Fire and Environmental Changes

Last week a fire went through the little town of Ohau and destroyed about 40 homes. Some other homes have survived, with varying degrees of heat damage, but the destroyed ones are simply reduced to heaps of ash, with lumps of fractured concrete and bits of metal. Various photographs show devastation where you cannot even distinguish where the sections were, or where the houses were, except for the odd place where there was a burnt-out car frame, and you can probably assume there was a residence there. And this is not even the fire season. Strangely enough, the fire completely burnt out a narrow strip alongside the lake, but further away, the “non-scenic, non prime” properties were largely unaffected. There was a very strong wind blowing at the time, and presumably it was blowing towards the lake. Further away from the town there are large areas that are burnt out and over six thousand hectares was obliterated in a very few days.

So, you may think, the effects of global warming striking home. I would think not. Two weeks previously there was another fire nearby, but it was soon extinguished by a major snowstorm. A major snowstorm around the spring equinox is not exactly unusual, but with that sort of weather present we can hardly blame global warming for the fires.  Obviously something else was responsible. In my opinion, environmentalists.

That probably needs a simple explanation. What has happened is there is a fairly large area that local farmers had used for free grazing, but the city environmentalists, members of the Green Party, were shouting out, “No, you must preserve native species growing there. They don’t grow anywhere else in the world, and anyway, why should farmers get free grazing?” Now, is that valid or misuse of political influence. (We have MMP as a form of government, and the small Green contingent is part of the present government.)

So surely it is reasonable to preserve a unique environment? First, it is true that there are native plants there that are not found in other countries. But the predominant vegetation is NOT unique native species. Humans have seriously changed the area, and most people do not know what it was like originally. The vegetation has been altered by an infestation of wilding pines and a number of other shrubby introduced species that got out of control. 

The problem with such introduced plants is that the scrubby ones die, and unless something is done with them, they stand there, dessicated, and become excellent fuel for fires. This land was declared conservation land, but then the Conservation Department did nothing with it to get rid of the potential fuel. The argument was, the area was simply too big. They had bitten off far more than they could chew. In that case, they badly needed to let farmers graze the area. One characteristic of well-grazed land is most of that shrubbery is eaten, and the inedible ones are removed by farmers. The “they shouldn’t have free grazing” is just envy, while, “The animals might eat native plants” is correct, but this fire hardly left them intact. Failure to have some control, like grazing, over this shrubbery was simply making fuel for a fire.
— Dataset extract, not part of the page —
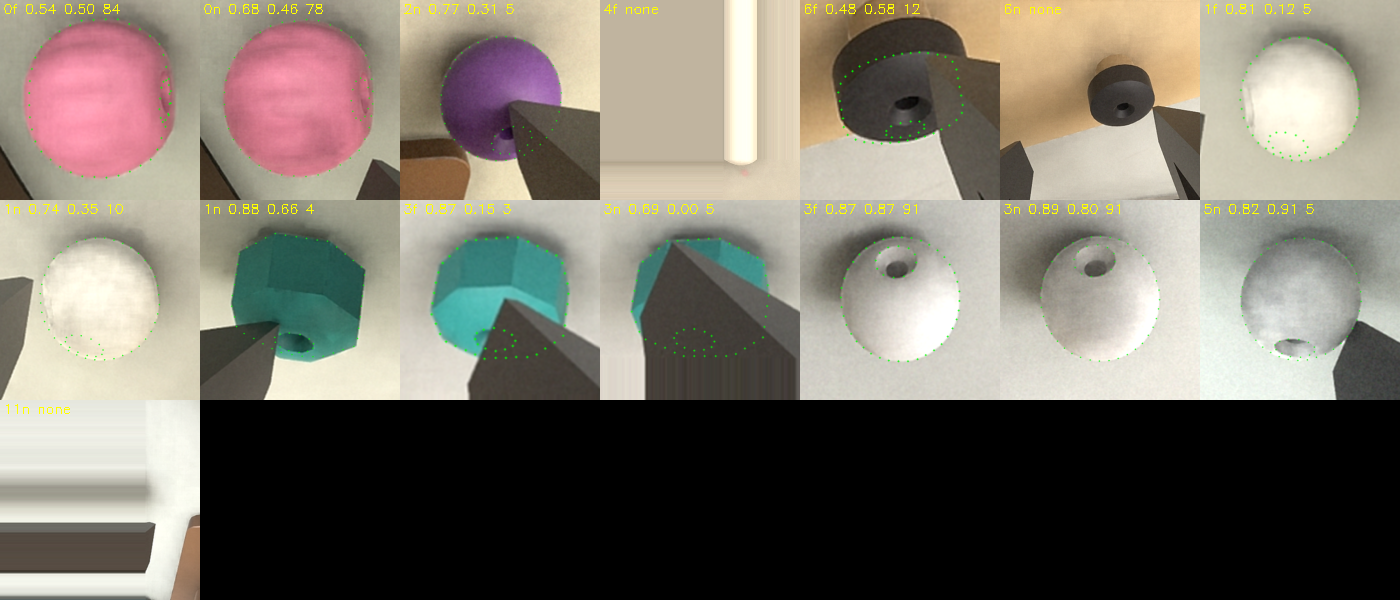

The real question is, what are we trying to preserve? Humans have changed the environment. It may be reasonable to try and protect modest areas in their original form, if you can find any, but the great bulk of the area needs to be permitted to evolve, and if humans have done something to alter it, they must permit corrective action to stop phenomena like fires. Conservation is all very well, if what you are conserving is worth while, but why conserve an area of miscellaneous scrub mainly comprising plats that were never there three hundred years ago?

2 thoughts on “Fire and Environmental Changes

  1. I gather NZ’s environment has been drastically altered since European settlement, so what you say makes sense. Removal of fuel materials is necessary to prevent destructive fires. And no landscape remains unchanged indefinitely. I can nevertheless sympathize with those trying to preserve the few remnants of plants that have nearly disappeared.

    • Yes, but in general the native plants are not disappearing, although they may be on pasture, say. But there are many regions where they are still there, except they have to compete with “imported” plants.